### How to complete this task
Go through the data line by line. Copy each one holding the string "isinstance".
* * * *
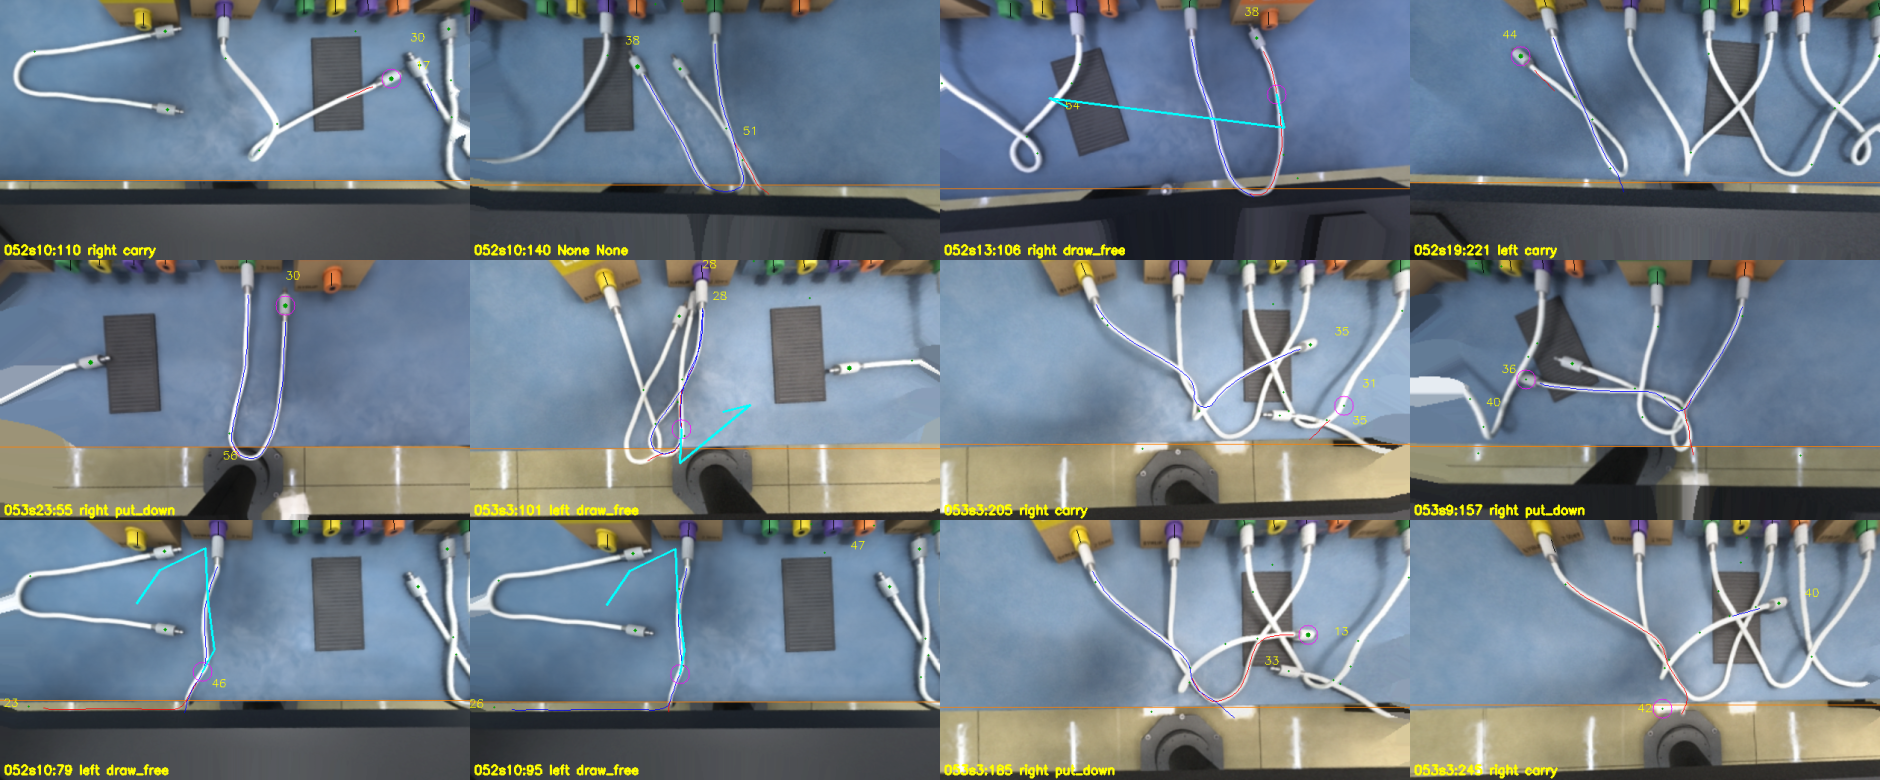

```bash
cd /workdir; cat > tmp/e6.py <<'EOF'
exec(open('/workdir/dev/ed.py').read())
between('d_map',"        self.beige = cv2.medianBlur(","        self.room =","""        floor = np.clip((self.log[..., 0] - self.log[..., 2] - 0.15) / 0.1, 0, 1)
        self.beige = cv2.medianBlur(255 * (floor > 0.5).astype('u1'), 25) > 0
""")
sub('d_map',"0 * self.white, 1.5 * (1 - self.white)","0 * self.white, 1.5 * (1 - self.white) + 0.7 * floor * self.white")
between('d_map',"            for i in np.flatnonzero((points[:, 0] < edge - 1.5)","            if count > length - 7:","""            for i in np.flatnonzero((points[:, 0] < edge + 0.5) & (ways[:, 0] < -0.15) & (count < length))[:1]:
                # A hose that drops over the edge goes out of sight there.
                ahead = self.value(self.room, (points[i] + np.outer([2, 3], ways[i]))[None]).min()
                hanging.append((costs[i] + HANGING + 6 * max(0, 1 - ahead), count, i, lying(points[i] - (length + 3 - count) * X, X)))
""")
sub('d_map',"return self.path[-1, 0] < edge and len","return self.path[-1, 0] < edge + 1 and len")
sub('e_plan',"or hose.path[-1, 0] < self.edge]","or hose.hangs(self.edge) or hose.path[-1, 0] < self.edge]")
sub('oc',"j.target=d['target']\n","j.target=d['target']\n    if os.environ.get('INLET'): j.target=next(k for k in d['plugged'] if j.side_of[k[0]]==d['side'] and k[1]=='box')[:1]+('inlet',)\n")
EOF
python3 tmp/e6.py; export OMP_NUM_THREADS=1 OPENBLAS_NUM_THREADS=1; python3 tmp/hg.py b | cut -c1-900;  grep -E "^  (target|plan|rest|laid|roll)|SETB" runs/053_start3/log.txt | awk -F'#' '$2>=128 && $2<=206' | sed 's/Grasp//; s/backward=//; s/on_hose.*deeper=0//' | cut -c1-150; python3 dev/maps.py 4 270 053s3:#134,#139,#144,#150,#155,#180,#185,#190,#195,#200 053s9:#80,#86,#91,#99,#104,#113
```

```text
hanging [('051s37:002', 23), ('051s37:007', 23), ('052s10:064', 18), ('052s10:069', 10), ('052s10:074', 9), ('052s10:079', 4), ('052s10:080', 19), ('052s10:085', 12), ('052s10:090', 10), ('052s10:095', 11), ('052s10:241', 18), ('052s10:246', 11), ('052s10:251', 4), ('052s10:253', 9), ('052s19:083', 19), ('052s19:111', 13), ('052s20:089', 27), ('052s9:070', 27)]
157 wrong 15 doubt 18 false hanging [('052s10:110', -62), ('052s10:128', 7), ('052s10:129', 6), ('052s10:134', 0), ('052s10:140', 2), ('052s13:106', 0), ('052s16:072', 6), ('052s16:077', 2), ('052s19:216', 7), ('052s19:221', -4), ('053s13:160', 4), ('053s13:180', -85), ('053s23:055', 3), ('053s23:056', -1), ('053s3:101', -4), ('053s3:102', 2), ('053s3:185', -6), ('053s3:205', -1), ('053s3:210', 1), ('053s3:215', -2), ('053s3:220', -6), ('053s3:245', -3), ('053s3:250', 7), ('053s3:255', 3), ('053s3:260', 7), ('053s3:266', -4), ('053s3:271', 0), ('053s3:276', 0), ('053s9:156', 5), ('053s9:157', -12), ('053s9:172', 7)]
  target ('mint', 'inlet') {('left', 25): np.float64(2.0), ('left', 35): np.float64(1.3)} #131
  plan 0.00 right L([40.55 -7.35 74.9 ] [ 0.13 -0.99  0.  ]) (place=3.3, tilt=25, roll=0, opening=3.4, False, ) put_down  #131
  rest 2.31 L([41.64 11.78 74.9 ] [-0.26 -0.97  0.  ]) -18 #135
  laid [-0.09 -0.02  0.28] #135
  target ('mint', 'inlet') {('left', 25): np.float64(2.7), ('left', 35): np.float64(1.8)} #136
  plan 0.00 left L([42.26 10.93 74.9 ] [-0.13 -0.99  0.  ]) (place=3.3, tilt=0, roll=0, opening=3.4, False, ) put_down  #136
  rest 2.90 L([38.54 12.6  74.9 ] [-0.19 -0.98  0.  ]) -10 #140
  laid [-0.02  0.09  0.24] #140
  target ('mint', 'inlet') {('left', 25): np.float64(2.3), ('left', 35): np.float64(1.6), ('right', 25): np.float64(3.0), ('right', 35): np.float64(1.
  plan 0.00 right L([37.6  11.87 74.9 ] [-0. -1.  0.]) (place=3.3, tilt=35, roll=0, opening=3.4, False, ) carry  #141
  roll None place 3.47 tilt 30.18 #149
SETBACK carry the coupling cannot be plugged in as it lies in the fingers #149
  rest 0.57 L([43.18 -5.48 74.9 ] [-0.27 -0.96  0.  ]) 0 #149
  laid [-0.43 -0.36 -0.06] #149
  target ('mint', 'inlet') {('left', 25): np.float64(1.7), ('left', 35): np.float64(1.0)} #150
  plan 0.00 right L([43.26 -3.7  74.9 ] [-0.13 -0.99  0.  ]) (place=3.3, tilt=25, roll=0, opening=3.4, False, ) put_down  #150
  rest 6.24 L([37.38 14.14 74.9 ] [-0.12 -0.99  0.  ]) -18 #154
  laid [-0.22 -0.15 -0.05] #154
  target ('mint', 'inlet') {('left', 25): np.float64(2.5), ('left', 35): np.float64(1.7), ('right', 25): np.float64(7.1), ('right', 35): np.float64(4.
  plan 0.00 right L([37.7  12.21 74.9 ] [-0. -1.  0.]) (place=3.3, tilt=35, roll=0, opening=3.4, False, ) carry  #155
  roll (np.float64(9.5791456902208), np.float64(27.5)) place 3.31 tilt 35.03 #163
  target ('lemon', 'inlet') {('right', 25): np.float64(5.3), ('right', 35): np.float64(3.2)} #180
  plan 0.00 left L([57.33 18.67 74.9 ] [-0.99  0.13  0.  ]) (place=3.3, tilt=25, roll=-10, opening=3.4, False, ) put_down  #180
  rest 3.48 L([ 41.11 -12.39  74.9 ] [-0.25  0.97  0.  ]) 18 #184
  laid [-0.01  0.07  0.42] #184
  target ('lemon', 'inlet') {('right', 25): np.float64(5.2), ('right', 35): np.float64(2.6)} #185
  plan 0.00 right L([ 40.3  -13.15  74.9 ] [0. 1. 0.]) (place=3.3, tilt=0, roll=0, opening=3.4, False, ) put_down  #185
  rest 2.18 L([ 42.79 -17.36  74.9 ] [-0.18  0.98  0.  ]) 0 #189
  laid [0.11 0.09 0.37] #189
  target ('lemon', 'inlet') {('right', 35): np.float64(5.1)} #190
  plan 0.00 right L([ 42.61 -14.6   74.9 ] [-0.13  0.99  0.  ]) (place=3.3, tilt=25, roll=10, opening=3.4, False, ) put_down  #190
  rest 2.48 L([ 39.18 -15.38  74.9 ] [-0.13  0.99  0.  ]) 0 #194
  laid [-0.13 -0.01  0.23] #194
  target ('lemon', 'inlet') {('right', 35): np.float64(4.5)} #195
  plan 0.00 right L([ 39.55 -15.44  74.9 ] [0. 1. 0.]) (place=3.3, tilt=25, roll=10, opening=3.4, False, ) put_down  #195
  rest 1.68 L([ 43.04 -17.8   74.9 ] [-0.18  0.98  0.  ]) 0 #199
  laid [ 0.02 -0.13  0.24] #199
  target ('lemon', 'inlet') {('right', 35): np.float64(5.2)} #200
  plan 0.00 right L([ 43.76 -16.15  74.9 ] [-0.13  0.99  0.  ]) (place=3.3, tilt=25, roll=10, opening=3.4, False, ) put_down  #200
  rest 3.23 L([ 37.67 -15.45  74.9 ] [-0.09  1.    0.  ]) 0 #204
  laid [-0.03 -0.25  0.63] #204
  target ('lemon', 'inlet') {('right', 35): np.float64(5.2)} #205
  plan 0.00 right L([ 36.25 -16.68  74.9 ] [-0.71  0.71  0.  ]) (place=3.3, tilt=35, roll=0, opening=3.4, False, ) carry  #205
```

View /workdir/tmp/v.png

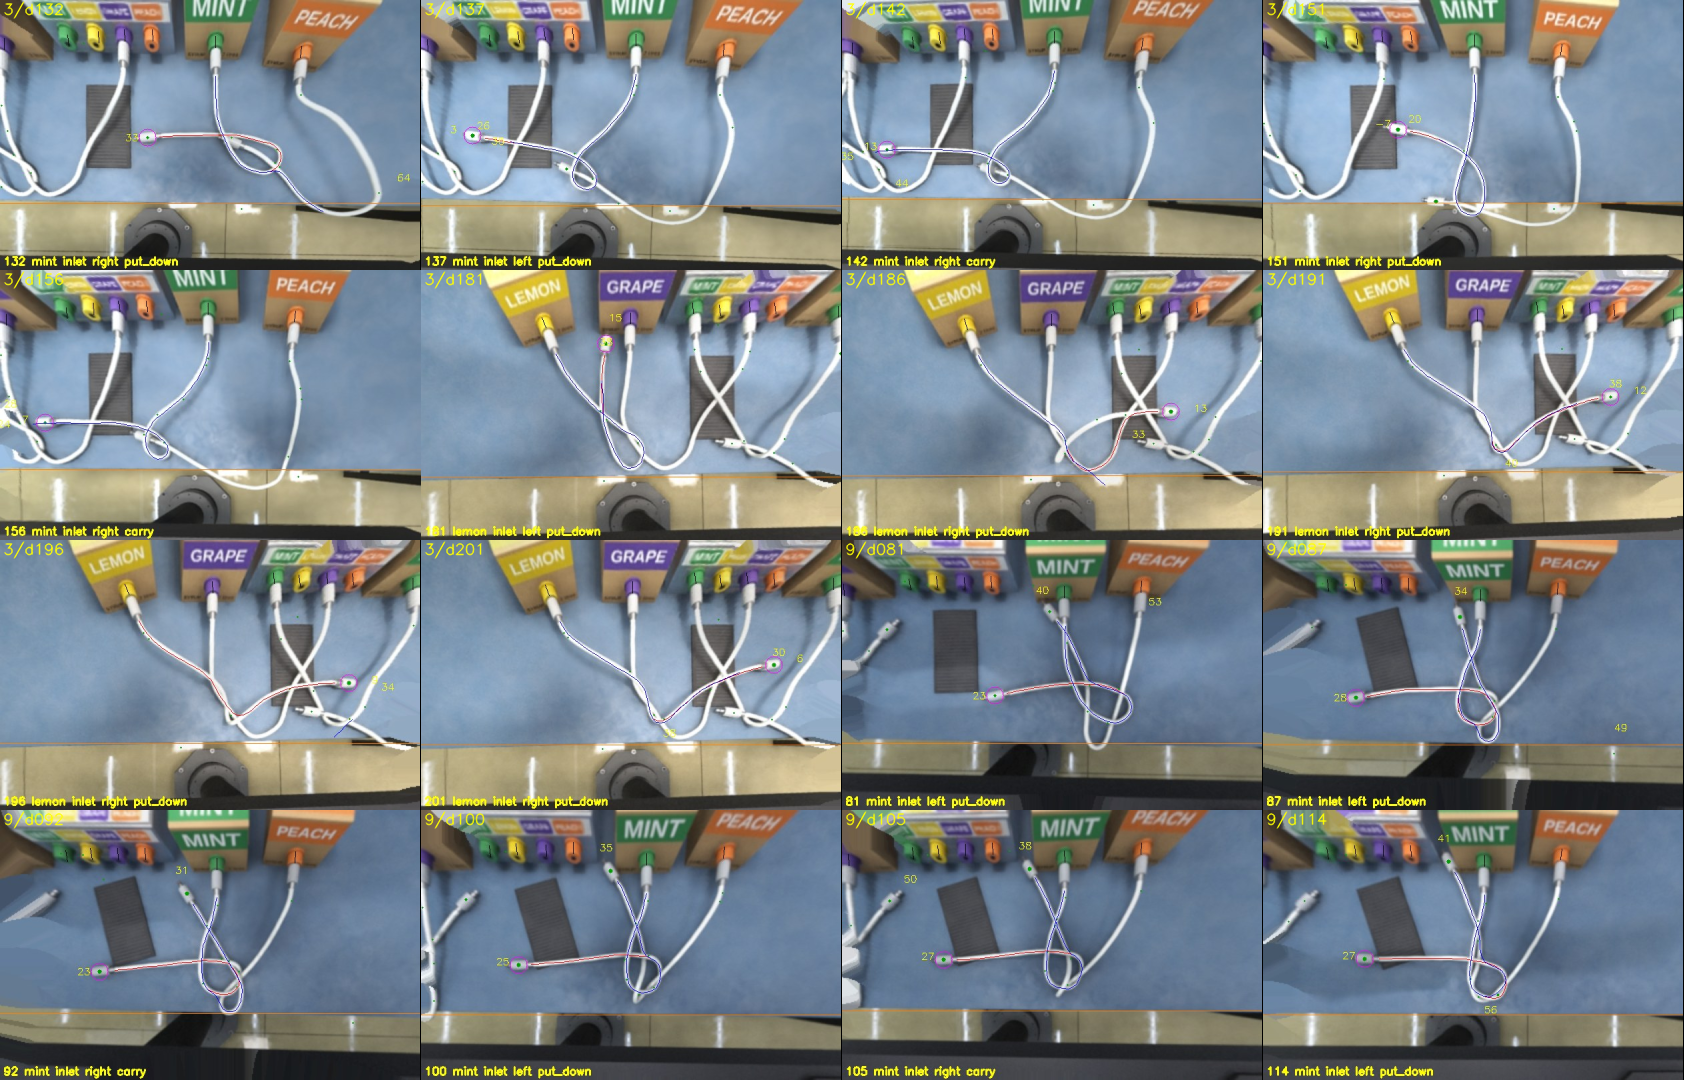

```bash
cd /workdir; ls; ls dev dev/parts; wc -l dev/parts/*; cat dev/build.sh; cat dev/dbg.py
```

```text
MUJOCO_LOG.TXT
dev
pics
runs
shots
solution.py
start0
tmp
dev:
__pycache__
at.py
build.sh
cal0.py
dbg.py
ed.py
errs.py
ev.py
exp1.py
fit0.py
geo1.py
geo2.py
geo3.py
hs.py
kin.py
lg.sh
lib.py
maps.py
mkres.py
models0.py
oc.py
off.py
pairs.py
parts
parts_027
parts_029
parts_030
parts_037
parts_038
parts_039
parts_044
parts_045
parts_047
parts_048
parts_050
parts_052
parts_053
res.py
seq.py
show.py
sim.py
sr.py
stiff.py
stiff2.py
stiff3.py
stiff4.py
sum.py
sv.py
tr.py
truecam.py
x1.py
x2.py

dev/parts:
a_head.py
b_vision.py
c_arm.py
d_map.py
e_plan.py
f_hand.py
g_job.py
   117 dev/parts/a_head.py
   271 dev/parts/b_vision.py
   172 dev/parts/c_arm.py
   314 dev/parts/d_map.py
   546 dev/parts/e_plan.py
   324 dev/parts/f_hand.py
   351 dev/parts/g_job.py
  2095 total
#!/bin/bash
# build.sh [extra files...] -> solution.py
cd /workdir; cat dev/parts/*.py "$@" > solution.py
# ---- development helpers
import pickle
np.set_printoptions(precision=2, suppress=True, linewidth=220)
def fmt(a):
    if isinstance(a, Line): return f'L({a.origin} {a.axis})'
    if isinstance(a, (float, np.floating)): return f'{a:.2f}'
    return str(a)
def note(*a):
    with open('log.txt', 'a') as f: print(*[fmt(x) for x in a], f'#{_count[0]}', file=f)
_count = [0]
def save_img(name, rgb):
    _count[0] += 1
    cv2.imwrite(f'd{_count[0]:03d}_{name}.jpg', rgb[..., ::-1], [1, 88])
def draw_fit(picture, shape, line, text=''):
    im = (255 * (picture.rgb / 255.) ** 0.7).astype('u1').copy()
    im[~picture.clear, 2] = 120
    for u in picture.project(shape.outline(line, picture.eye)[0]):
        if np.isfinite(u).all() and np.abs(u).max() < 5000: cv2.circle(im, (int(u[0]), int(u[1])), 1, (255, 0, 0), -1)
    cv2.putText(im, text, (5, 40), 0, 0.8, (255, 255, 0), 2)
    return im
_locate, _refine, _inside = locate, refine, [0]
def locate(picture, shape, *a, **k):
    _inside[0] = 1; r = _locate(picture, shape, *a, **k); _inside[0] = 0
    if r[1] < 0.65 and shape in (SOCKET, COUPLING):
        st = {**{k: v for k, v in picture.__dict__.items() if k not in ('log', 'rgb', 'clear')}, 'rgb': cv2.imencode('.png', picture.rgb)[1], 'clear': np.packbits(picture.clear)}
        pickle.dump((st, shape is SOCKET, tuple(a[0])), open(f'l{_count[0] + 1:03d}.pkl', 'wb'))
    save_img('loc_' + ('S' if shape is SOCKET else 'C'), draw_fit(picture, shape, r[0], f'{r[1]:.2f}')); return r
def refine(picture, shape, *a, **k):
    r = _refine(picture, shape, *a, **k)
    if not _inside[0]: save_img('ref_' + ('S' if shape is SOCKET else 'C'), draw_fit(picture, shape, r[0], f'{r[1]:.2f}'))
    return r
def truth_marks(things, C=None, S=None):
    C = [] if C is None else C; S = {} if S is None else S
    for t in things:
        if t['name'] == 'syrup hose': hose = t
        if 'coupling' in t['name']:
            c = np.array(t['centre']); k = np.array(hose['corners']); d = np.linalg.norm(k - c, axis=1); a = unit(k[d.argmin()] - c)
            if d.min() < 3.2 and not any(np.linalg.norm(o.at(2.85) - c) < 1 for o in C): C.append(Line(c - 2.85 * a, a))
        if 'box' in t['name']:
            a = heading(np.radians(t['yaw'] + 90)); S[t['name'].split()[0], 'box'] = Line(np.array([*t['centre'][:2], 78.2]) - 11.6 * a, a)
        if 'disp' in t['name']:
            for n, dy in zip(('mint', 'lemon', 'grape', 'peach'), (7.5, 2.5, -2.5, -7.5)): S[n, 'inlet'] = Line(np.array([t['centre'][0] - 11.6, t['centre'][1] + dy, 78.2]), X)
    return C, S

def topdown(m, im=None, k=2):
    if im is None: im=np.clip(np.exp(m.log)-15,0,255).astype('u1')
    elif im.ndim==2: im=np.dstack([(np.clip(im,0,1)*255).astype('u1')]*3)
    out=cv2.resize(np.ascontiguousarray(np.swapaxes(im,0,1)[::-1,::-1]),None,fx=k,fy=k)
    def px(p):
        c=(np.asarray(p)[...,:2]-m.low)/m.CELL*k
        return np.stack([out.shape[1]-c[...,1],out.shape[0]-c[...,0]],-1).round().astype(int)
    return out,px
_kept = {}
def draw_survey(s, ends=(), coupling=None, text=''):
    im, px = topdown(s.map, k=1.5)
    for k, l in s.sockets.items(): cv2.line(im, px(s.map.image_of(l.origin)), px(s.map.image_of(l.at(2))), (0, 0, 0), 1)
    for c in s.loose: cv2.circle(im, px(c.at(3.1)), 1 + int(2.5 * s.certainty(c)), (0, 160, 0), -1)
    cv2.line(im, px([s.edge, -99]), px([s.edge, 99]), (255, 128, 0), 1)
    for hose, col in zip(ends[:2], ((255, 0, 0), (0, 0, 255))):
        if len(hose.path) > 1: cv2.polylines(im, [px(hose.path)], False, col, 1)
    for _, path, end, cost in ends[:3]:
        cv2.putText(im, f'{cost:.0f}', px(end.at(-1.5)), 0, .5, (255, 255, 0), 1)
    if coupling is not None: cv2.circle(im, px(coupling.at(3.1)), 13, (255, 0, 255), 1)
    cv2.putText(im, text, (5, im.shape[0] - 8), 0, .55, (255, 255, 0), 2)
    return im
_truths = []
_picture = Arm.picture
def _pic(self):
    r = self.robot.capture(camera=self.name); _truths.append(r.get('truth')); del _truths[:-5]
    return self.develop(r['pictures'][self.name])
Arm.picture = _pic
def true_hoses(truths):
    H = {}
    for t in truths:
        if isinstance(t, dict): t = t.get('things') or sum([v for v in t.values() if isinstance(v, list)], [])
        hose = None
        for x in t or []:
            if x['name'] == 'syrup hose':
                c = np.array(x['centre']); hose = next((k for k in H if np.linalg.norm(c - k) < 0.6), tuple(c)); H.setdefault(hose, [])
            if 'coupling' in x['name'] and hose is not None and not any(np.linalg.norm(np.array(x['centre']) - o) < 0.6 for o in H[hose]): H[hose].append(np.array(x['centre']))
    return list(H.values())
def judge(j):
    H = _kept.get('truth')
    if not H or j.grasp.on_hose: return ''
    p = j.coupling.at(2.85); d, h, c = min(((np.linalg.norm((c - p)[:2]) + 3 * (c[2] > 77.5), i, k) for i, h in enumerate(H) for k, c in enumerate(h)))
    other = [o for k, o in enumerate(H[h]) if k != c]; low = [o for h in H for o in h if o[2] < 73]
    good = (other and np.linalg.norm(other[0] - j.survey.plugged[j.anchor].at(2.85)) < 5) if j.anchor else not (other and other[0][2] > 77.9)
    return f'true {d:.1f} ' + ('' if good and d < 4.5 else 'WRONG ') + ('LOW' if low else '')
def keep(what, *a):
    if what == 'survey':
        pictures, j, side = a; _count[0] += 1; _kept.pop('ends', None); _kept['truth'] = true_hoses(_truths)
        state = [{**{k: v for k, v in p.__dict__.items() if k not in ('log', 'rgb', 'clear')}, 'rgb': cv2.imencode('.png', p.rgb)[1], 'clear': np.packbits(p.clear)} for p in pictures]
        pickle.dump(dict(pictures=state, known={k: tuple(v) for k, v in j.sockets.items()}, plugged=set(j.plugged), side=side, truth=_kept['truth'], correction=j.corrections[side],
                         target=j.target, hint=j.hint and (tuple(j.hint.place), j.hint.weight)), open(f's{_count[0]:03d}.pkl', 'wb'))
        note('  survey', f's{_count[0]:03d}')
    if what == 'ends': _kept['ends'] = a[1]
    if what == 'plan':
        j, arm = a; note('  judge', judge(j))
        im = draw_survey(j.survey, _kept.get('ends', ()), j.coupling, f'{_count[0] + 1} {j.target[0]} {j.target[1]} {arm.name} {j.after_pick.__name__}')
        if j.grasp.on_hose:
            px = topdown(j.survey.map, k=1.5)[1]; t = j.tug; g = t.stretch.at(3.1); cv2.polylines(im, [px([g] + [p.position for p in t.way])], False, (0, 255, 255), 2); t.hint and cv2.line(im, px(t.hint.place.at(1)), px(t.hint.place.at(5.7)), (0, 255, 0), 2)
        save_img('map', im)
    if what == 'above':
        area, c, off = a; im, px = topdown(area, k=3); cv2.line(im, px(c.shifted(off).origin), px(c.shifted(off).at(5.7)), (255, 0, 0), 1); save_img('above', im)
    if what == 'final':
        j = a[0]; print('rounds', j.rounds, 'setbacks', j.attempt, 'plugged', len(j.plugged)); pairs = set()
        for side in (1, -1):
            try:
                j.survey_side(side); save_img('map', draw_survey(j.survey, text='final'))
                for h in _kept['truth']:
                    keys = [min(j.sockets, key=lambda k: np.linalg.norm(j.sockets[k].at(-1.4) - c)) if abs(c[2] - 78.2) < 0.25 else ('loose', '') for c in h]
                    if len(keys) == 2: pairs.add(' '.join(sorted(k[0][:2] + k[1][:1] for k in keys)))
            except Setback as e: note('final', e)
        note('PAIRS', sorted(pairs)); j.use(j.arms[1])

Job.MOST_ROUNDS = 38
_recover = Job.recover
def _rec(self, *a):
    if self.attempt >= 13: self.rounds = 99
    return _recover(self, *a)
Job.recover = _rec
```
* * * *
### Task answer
    if isinstance(a, Line): return f'L({a.origin} {a.axis})'
    if isinstance(a, (float, np.floating)): return f'{a:.2f}'
        if isinstance(t, dict): t = t.get('things') or sum([v for v in t.values() if isinstance(v, list)], [])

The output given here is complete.